An object of the present invention is to provide a scintillator that can extract only scintillation light caused by radiation from a sample, regardless of the influence of the surface condition of the sample.

(Means for Solving the Problem) In order to solve the above problem, the scintillator according to the present invention is a plate-shaped scintillator for measuring the spatial distribution of radioactive substances in a sample, and a scintillator is provided on the surface of the scintillator on the sample side from the sample. It is constructed by forming a layer that allows the transmission of radiation from the sample and blocks the transmission of light from the sample.

(Example) The present invention will be described in more detail below with reference to the drawings and the like.

FIG. 1 is a cross-sectional view for explaining an embodiment of the scintillator according to the present invention and its usage condition.

The scintillator 1 according to this embodiment is used closely or close to the sample 2 in the same way as the conventional solid scintillator 10.

The scintillation light is imaged by an imaging tube 4 of an imaging device via an imaging optical system 3 disposed on the opposite side of the sample 2.

On the scintillator side: 97% polystyrene, 2.5% p-terphenyl, 09.0% tetraphenylbutadiene
A plate made of a 3% solid solution with a thickness of about 1 mm is used.

A metal I'W1a such as aluminum is deposited on one surface of the scintillator 1 to a thickness that does not affect the transmission of radiation. The thickness of the metal layer 1a is several hundred μg/c
It should be about m2.

In this example, a sample 2 is used in which a solution containing an RI labeled compound is dropped onto one end of a TLC plate and developed.

The scintillation light emitted to the sample 2 side is transmitted through this layer 1.
It is uniformly reflected by the scintillator side surface of a, returns to the imaging side, and does not reach the sample surface.

The scintillation light emitted toward the imaging optical system 3 is imaged by the imaging optical system 3 on the photocathode 4a of the imaging tube 4, and is imaged.

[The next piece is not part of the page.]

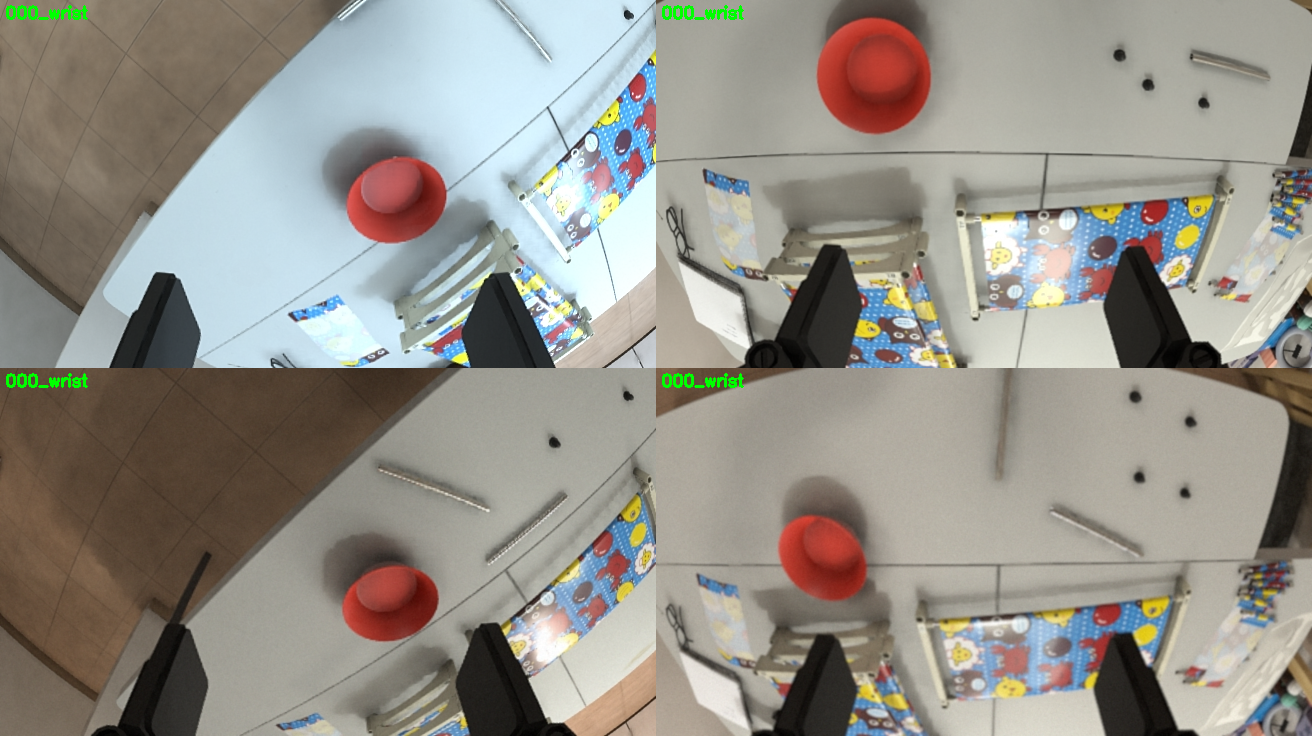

By applying image processing techniques such as uniformly removing components below a certain level to images captured in this manner, it is possible to obtain images with excellent resolution.

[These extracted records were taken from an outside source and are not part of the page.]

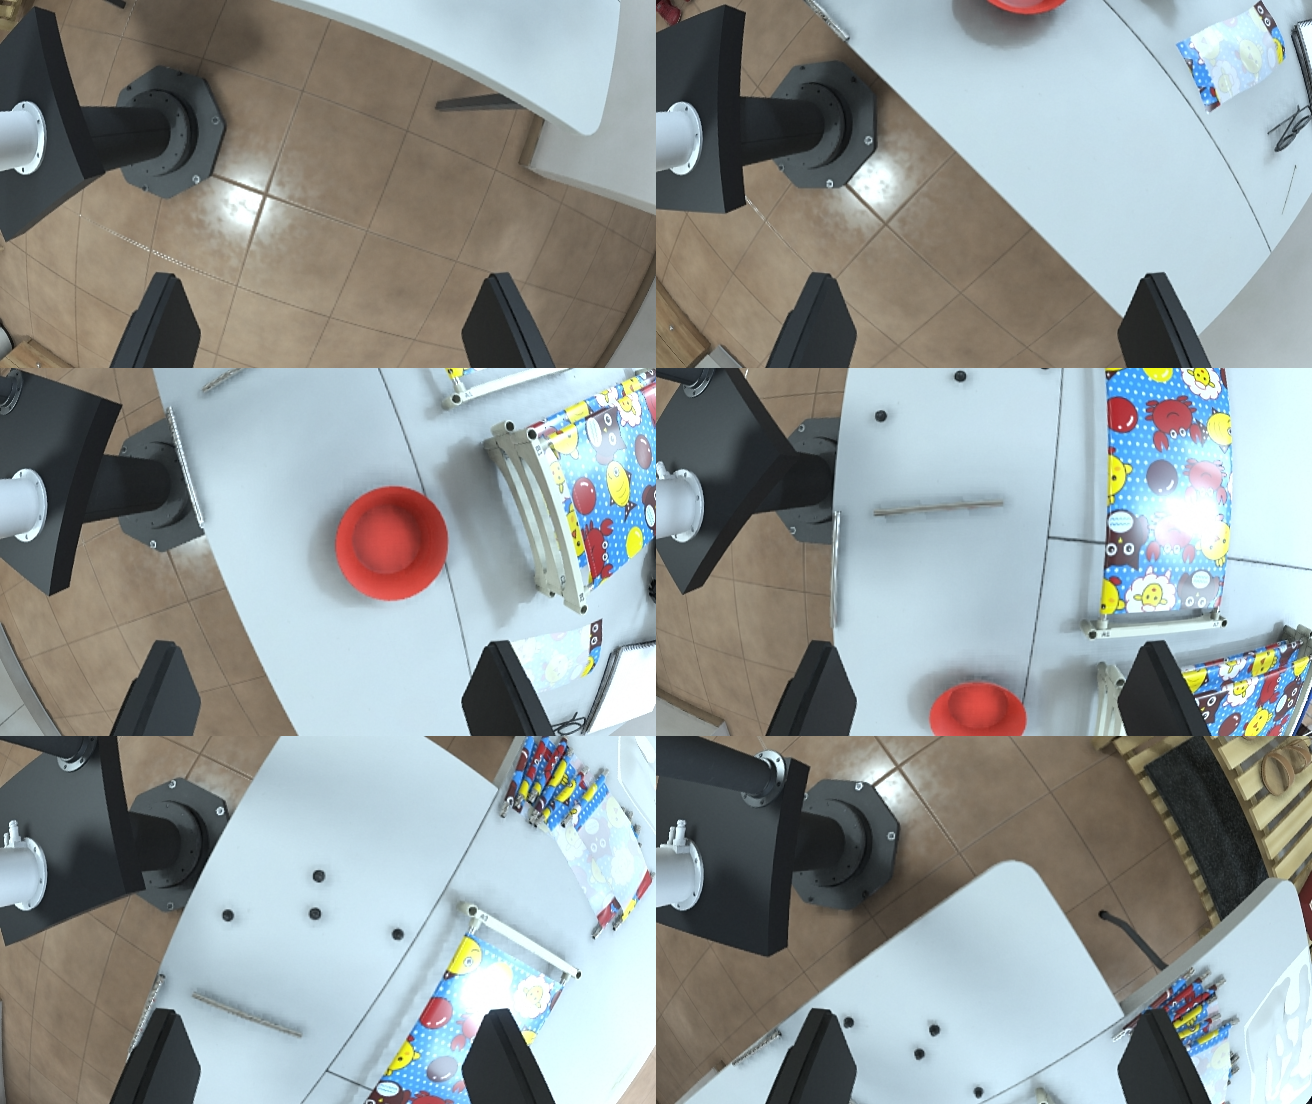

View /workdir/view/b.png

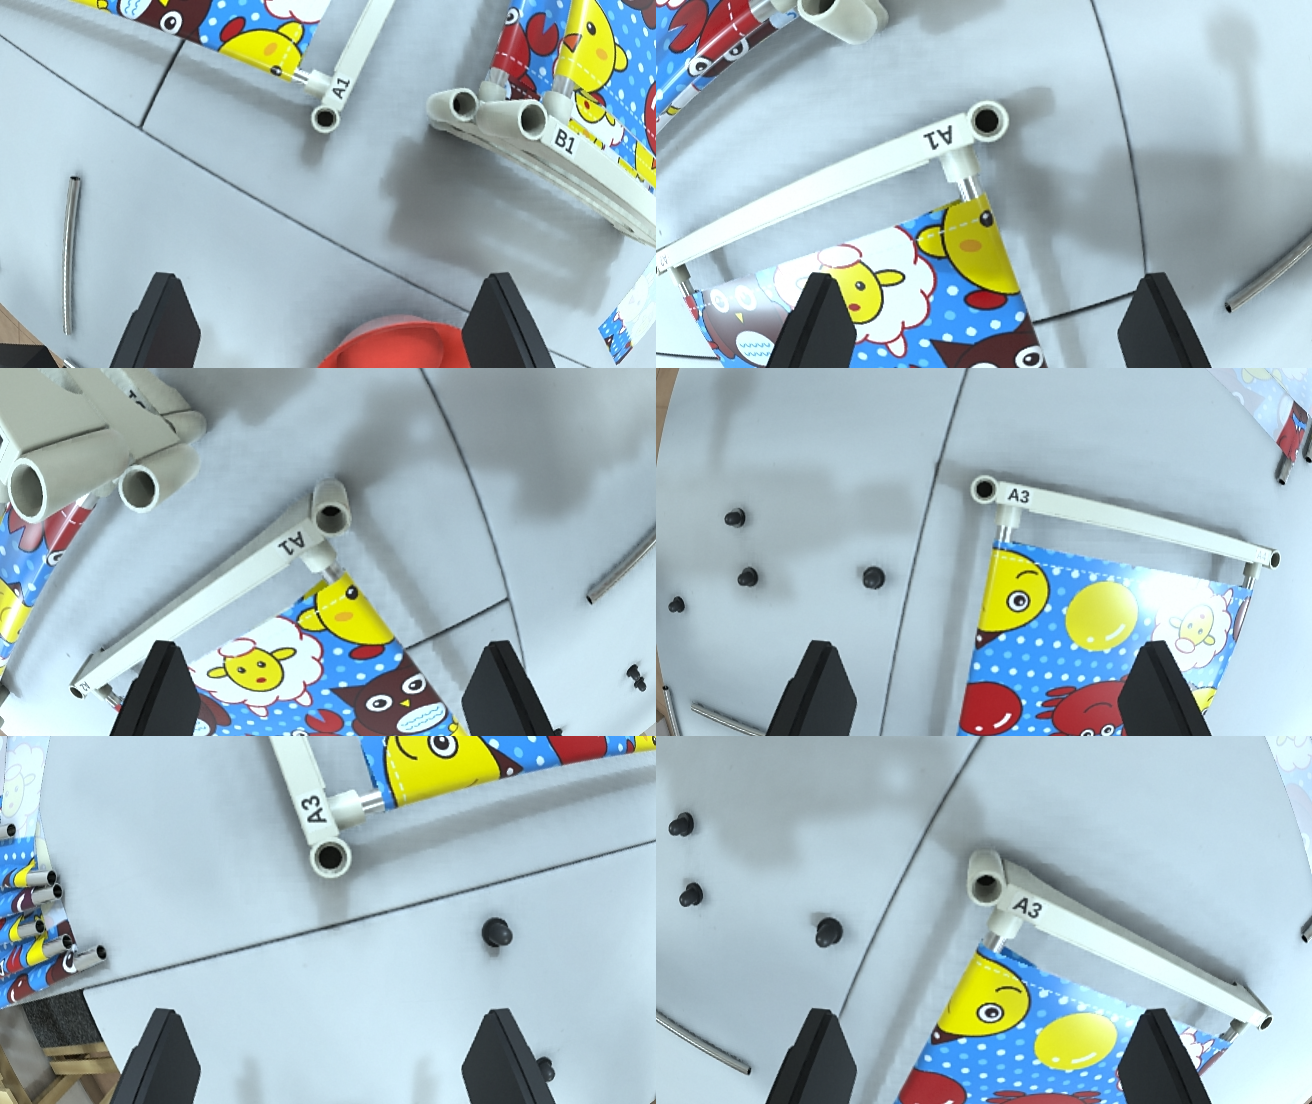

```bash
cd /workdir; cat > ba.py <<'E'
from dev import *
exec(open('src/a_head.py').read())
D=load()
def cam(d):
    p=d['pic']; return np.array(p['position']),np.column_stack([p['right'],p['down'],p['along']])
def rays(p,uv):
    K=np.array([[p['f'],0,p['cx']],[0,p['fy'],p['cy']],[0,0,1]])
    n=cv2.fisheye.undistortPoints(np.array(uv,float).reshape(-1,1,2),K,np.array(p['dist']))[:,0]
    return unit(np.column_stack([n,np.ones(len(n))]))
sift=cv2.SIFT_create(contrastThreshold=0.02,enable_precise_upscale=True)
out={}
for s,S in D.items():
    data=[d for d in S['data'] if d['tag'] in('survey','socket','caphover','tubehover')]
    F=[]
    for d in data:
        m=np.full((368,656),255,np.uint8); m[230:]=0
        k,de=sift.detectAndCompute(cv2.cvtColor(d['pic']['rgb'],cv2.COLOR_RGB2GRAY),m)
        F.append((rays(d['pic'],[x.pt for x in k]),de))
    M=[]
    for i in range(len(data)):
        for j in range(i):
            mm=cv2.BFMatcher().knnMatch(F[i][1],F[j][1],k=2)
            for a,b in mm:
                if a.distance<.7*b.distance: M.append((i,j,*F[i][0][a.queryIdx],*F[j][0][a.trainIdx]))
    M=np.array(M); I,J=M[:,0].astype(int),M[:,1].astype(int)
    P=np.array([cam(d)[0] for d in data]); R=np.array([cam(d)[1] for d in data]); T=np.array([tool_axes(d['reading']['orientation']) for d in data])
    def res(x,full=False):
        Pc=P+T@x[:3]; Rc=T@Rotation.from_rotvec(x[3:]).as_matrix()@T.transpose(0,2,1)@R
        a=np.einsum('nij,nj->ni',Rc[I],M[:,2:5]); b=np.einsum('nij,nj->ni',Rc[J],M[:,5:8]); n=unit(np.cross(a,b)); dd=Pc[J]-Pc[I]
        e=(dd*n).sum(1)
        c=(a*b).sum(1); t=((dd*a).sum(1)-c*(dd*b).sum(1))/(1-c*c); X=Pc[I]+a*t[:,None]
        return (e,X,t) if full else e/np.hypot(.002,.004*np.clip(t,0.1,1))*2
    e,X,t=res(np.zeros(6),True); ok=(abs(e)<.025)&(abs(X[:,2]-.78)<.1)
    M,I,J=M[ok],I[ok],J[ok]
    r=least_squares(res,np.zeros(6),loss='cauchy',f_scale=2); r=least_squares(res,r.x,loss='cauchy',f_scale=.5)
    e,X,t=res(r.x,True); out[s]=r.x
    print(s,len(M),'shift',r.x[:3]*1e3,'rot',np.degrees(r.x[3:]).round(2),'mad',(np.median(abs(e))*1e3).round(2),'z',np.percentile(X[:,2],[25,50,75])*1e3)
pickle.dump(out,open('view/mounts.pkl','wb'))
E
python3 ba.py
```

(Effects of the Invention) As explained in detail above, the scintillator according to the present invention is a plate-shaped scintillator for measuring the spatial distribution of radioactive substances in a sample, in which radiation from the sample passes through the surface of the scintillator on the sample side. A layer is formed that allows light to pass through the sample and blocks the transmission of light from the sample.

Therefore, effects such as re-reflection of scintillation light emitted to the sample side from the sample surface can be completely eliminated.

[Brief explanation of the drawing]

FIG. 1 is a sectional view showing a scintillator according to the present invention and its usage state. FIG. 2 is a cross-sectional view of a conventional scintillator and how it is used. 1...Scintillator 1a...Layer 1b that allows the transmission of radiation and blocks the transmission of light from the sample...Scintillator body 2...Sample 3...Imaging optical system 4...Imaging by the imaging device Administrative Patent Applicant: Hamamatsu Photonics Co., Ltd. Agent: Patent Attorney: Inoro Jusai Figure 1

Claims (2)

[Claims] (1) In a plate-shaped scintillator that measures the spatial distribution of radioactive substances in a sample, a layer is formed on the surface of the scintillator on the sample side to allow radiation from the sample to pass through and to prevent light from passing through the sample. A scintillator characterized by comprising: (2) Claim 1, wherein the layer that allows the transmission of radiation from the sample and prevents the transmission of light from the sample is formed of a vapor-deposited metal layer, and the surface facing the sample is a light-reflecting surface. scintillator.